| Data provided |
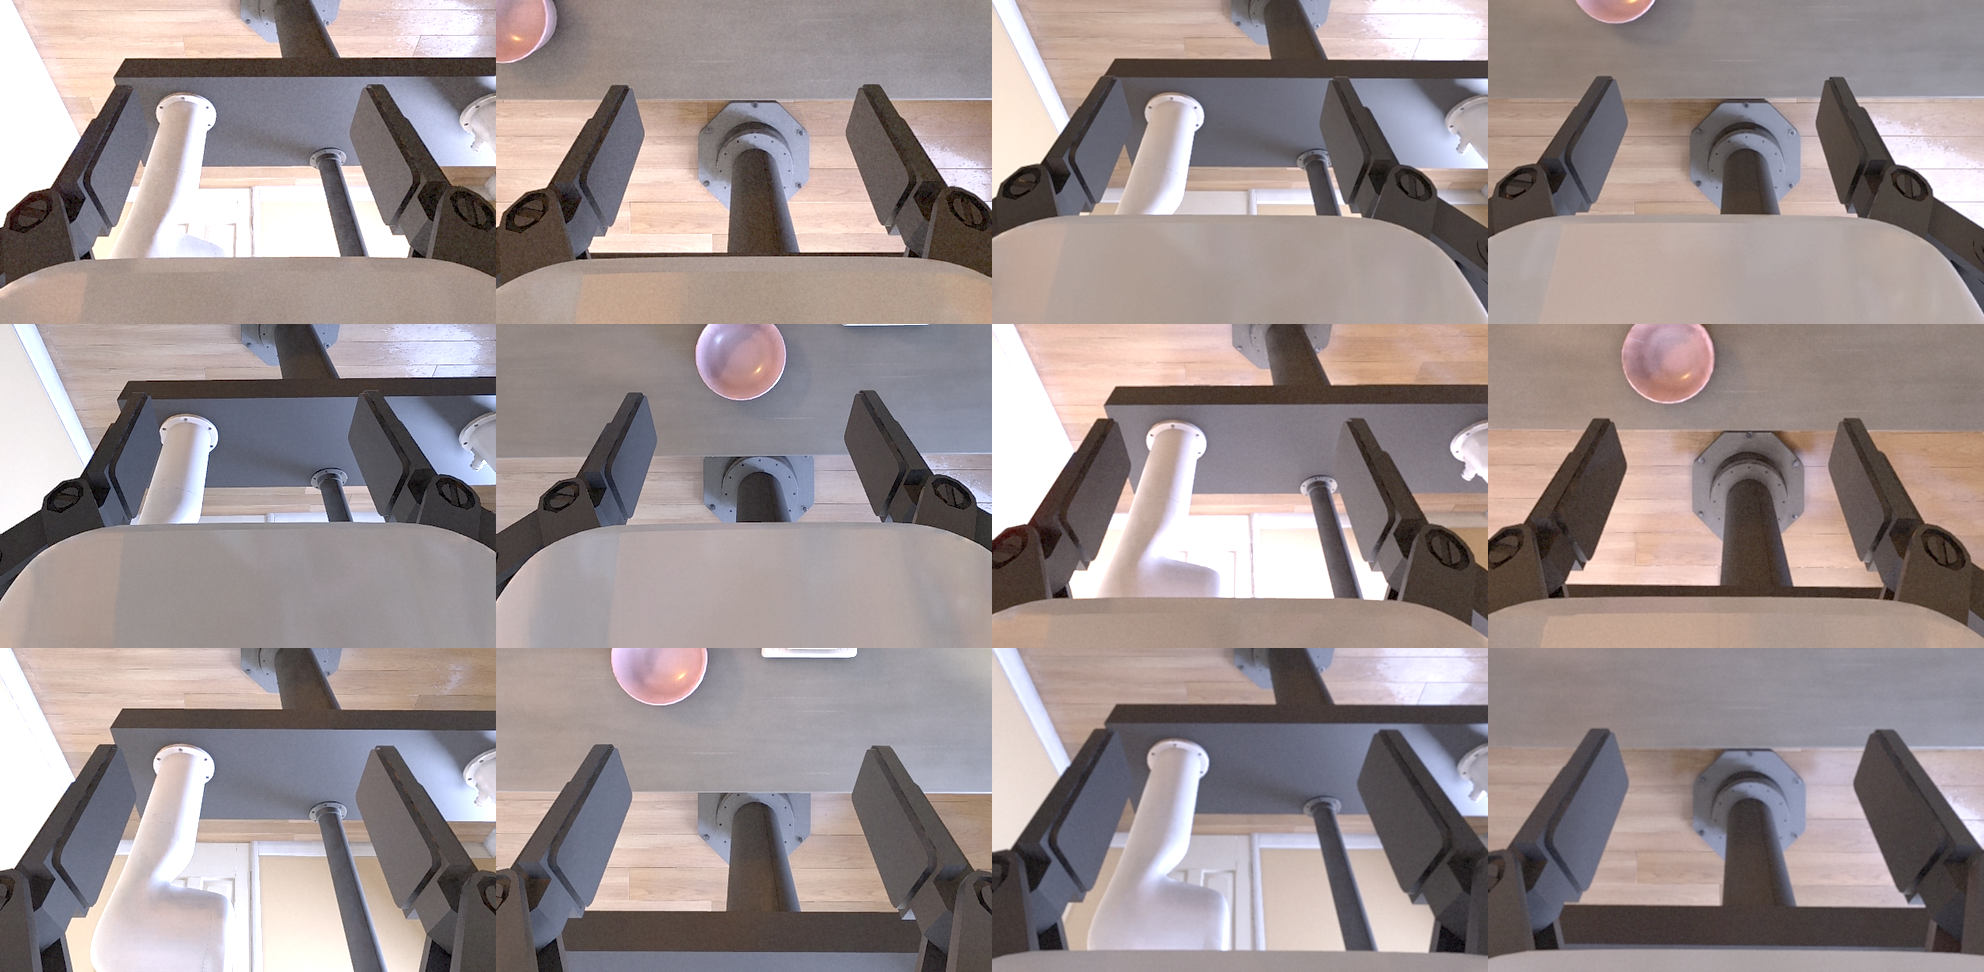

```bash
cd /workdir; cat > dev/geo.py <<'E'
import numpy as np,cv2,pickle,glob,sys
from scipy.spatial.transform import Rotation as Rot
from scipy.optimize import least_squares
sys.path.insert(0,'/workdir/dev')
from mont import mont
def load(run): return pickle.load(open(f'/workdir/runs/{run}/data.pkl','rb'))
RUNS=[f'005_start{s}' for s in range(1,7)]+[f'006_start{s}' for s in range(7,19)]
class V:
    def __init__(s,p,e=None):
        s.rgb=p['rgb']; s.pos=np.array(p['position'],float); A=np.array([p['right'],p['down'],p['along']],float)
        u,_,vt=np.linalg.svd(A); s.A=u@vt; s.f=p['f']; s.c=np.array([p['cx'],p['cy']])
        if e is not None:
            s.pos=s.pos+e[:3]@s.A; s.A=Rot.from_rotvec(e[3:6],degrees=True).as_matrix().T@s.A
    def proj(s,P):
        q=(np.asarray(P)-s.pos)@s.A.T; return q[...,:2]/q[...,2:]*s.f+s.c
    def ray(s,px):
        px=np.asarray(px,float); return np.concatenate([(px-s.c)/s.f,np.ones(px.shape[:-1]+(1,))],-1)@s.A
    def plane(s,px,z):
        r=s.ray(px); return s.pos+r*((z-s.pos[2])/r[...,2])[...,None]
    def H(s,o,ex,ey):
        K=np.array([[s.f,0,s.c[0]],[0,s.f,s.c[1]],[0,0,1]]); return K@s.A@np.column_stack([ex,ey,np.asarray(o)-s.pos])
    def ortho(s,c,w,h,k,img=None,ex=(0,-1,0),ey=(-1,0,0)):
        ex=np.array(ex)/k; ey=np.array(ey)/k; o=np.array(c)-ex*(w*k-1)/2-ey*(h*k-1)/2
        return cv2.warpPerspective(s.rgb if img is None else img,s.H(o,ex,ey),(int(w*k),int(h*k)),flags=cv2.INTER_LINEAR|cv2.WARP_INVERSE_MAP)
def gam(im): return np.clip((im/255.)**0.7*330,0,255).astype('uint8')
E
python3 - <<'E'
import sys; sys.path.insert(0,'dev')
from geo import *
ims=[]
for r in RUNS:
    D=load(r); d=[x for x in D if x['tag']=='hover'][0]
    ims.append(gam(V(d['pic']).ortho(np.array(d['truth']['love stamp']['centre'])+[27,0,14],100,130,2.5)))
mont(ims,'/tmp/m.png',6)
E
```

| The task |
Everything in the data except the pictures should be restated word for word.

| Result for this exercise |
```bash
cd /workdir; cat > dev/geo.py <<'E'
import numpy as np,cv2,pickle,glob,sys
from scipy.spatial.transform import Rotation as Rot
from scipy.optimize import least_squares
sys.path.insert(0,'/workdir/dev')
from mont import mont
def load(run): return pickle.load(open(f'/workdir/runs/{run}/data.pkl','rb'))
RUNS=[f'005_start{s}' for s in range(1,7)]+[f'006_start{s}' for s in range(7,19)]
class V:
    def __init__(s,p,e=None):
        s.rgb=p['rgb']; s.pos=np.array(p['position'],float); A=np.array([p['right'],p['down'],p['along']],float)
        u,_,vt=np.linalg.svd(A); s.A=u@vt; s.f=p['f']; s.c=np.array([p['cx'],p['cy']])
        if e is not None:
            s.pos=s.pos+e[:3]@s.A; s.A=Rot.from_rotvec(e[3:6],degrees=True).as_matrix().T@s.A
    def proj(s,P):
        q=(np.asarray(P)-s.pos)@s.A.T; return q[...,:2]/q[...,2:]*s.f+s.c
    def ray(s,px):
        px=np.asarray(px,float); return np.concatenate([(px-s.c)/s.f,np.ones(px.shape[:-1]+(1,))],-1)@s.A
    def plane(s,px,z):
        r=s.ray(px); return s.pos+r*((z-s.pos[2])/r[...,2])[...,None]
    def H(s,o,ex,ey):
        K=np.array([[s.f,0,s.c[0]],[0,s.f,s.c[1]],[0,0,1]]); return K@s.A@np.column_stack([ex,ey,np.asarray(o)-s.pos])
    def ortho(s,c,w,h,k,img=None,ex=(0,-1,0),ey=(-1,0,0)):
        ex=np.array(ex)/k; ey=np.array(ey)/k; o=np.array(c)-ex*(w*k-1)/2-ey*(h*k-1)/2
        return cv2.warpPerspective(s.rgb if img is None else img,s.H(o,ex,ey),(int(w*k),int(h*k)),flags=cv2.INTER_LINEAR|cv2.WARP_INVERSE_MAP)
def gam(im): return np.clip((im/255.)**0.7*330,0,255).astype('uint8')
E
python3 - <<'E'
import sys; sys.path.insert(0,'dev')
from geo import *
ims=[]
for r in RUNS:
    D=load(r); d=[x for x in D if x['tag']=='hover'][0]
    ims.append(gam(V(d['pic']).ortho(np.array(d['truth']['love stamp']['centre'])+[27,0,14],100,130,2.5)))
mont(ims,'/tmp/m.png',6)
E
```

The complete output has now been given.